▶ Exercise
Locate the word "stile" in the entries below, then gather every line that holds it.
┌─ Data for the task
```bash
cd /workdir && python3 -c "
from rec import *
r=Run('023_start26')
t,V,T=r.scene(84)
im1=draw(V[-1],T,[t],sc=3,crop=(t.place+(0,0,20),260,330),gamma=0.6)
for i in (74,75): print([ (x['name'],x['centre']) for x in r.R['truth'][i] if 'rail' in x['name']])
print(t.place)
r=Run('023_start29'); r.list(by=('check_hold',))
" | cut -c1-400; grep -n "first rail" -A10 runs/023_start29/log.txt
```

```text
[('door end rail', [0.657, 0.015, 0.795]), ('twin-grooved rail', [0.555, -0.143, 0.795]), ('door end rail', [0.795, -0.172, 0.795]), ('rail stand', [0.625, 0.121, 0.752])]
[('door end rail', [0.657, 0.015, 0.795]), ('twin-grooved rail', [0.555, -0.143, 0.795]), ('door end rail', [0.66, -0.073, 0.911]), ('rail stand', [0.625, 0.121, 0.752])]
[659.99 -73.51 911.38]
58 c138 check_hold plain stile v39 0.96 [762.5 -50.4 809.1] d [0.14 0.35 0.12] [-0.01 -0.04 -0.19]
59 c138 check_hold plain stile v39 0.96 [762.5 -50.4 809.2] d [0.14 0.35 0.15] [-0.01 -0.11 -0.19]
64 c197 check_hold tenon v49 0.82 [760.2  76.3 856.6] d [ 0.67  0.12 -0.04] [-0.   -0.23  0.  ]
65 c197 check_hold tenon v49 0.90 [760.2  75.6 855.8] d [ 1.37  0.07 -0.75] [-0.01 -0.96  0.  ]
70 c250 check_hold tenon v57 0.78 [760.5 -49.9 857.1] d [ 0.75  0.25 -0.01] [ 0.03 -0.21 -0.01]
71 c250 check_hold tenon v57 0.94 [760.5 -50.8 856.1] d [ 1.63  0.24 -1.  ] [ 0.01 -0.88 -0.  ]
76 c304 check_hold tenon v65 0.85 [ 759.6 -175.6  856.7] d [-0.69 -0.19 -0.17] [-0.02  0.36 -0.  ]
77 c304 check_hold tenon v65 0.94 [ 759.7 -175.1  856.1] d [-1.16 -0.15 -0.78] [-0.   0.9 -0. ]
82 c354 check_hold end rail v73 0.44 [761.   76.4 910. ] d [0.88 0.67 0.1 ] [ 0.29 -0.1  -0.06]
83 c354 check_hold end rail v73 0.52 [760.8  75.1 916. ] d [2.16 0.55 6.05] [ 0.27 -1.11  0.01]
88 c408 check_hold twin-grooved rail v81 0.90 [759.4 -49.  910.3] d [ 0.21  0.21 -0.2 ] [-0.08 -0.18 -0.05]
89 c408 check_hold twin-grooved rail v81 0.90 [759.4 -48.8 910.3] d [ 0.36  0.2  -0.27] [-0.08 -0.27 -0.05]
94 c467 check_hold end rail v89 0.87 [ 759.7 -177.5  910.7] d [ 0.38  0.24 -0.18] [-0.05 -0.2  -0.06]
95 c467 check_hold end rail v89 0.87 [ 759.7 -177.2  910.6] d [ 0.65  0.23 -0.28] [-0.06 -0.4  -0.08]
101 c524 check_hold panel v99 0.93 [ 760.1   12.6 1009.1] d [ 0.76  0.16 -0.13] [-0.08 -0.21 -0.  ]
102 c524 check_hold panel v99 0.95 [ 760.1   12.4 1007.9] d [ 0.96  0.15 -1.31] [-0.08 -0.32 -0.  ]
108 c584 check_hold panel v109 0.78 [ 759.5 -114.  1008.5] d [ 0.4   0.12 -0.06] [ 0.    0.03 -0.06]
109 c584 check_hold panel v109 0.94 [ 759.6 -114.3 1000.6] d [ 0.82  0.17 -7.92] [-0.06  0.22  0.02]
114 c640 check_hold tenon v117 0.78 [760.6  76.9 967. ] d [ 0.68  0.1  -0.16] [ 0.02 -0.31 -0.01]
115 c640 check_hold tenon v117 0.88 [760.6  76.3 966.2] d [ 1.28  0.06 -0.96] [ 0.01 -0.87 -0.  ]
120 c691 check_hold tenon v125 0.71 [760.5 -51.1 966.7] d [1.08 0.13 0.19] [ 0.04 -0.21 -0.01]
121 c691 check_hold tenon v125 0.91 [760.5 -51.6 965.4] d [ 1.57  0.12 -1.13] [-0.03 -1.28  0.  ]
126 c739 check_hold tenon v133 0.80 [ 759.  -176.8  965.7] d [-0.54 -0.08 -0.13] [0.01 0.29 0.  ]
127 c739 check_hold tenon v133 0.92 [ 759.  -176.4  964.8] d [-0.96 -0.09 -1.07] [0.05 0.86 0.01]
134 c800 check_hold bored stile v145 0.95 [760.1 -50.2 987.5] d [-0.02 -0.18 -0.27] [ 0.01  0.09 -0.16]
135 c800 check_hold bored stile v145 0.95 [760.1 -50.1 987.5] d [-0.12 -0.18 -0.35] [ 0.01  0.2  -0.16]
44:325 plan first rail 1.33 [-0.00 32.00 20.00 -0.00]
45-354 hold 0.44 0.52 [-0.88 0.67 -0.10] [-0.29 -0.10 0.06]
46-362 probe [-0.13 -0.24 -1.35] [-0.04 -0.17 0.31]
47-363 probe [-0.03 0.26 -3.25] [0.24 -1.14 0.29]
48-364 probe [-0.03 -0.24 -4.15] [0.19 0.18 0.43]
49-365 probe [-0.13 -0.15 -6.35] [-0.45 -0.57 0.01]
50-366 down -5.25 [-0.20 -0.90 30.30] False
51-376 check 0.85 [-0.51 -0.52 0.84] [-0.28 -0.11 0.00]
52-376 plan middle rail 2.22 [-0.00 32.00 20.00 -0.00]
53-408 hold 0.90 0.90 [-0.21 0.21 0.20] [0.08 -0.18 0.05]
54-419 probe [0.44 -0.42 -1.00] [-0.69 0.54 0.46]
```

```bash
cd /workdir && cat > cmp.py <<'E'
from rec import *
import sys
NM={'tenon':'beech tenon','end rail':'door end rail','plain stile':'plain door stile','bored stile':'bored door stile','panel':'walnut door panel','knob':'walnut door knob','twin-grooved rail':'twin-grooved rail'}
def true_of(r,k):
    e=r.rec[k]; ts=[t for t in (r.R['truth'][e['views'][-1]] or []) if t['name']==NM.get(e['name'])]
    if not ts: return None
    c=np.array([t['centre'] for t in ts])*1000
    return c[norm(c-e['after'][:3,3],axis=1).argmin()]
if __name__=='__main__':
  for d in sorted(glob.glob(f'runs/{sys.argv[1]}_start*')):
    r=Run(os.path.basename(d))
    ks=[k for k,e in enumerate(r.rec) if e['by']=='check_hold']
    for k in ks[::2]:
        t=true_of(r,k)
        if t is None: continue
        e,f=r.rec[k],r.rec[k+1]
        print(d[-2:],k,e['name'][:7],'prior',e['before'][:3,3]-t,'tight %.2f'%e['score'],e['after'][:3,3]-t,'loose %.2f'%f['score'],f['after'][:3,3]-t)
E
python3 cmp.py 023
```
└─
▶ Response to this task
58 c138 check_hold plain stile v39 0.96 [762.5 -50.4 809.1] d [0.14 0.35 0.12] [-0.01 -0.04 -0.19]
59 c138 check_hold plain stile v39 0.96 [762.5 -50.4 809.2] d [0.14 0.35 0.15] [-0.01 -0.11 -0.19]
134 c800 check_hold bored stile v145 0.95 [760.1 -50.2 987.5] d [-0.02 -0.18 -0.27] [ 0.01  0.09 -0.16]
135 c800 check_hold bored stile v145 0.95 [760.1 -50.1 987.5] d [-0.12 -0.18 -0.35] [ 0.01  0.2  -0.16]
NM={'tenon':'beech tenon','end rail':'door end rail','plain stile':'plain door stile','bored stile':'bored door stile','panel':'walnut door panel','knob':'walnut door knob','twin-grooved rail':'twin-grooved rail'}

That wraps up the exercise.